Сейчас понимаю, как ей неудобно было и за себя, и за меня. Я же тогда и стыдился, и обижался. Так до самого дома и промолчали. Больше она к нам не приезжала, так велика оказалась нанесенная мной по дурости обида. Теперь и рад бы покаяться, да не перед кем.

Третья двоюродная сестра Евгения в деревне также не задержалась и, едва достигнув паспортного возраста, упорхнула туда же в Семибратово, правда, в район Газоочистки. Женя отличалась склонностью к загулам и многодетностью при полном отсутствии хотя бы временных мужей. Как многосемейной, ей предоставили в новом кирпичном доме огромную четырехкомнатную квартиру. Денег всегда не хватало, особенно на квартплату. Все Осиповы, как могли, помогали. Но не уберегли квартиру. Даже в те социально защищенные советские времена ей было предложено освободить шикарную квартиру, так и не обустроенную за много лет проживания, и переехать в менее комфортную двухкомнатную хрущовку.

Последними в ряду были Володя и Коля. Вовка с детства крайне медлительный и нерешительный. Смотреть на него, когда он делал уроки, было мучительно. Взяв ручку, он надолго задумывался о чем-то, чесал затылок, сморкался, зевал и только затем писал первые слова заданного упражнения. Но еще мучительнее видеть, как он ест. Обед его затягивался на полчаса и более. При этом не ел мясного, овощного, молочного.

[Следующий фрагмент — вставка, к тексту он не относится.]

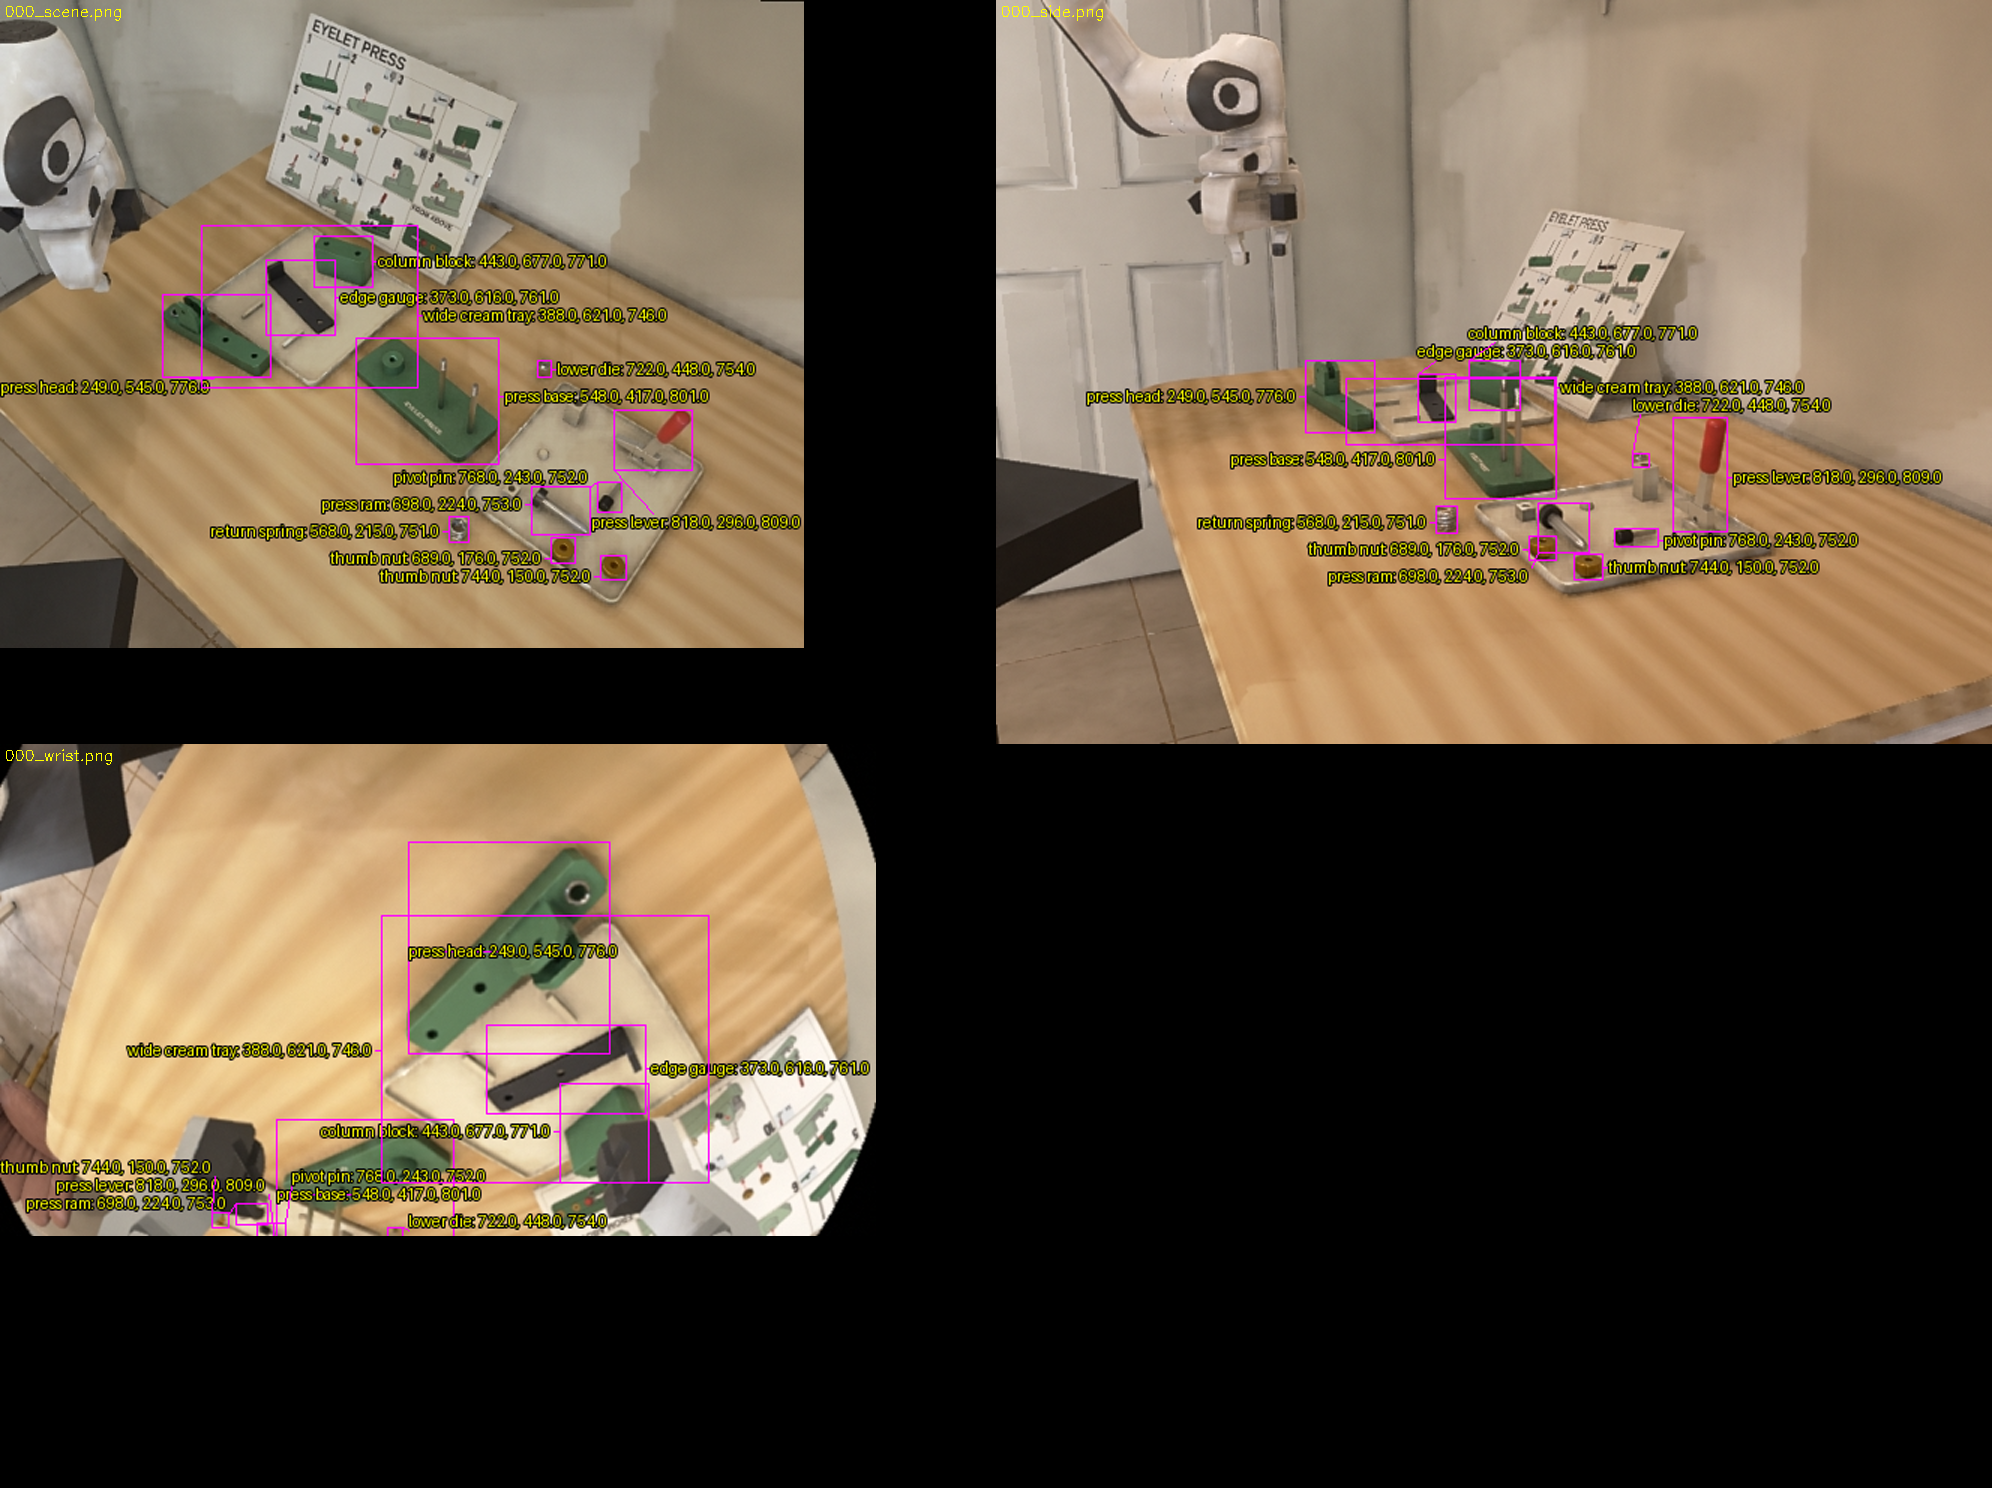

– Чем же кормить тебя, ирод? – кричала тетушка.

Вовка молча пожимал плечами. В остальном – обычный деревенский паренек, сообразительный, склонный к юмору, со слухом и голосом. Он жил у нас, пока учился в строительном училище. Служить довелось в танковых войсках на границе с Норвегией. В танке застудил уши и страдал от этого до конца недолгих дней своих.

После армии вновь вернулся к нам. Вскоре женился. Избранница – продавщица из винного отдела по имени Люся, деваха, несообразно долгая во всем, от фигуры до вытянутой лошадиной физиономии, нагловатая, виды видавшая, значительно старше его, наудачу выловившая мальчика скромного и стеснительного. Она – первая его любовь и, как потом оказалось, последняя. Уж чем она покорила его, не знаю, но только не продукцией своего отдела, Вовка до армии не пил совсем, да и, возвратившись, мог только в компании употребить немного. Соблазнила, скорее всего, своевременно предложенной плотью, не ахти какой, но живой и теплой. Тепла того хватило не только до загса. Мамаша Люси, бабенка разбитная, продавщица комиссионного магазина, и по виду и по сути законченная спекулянтка, активно участвовала в охмуреже.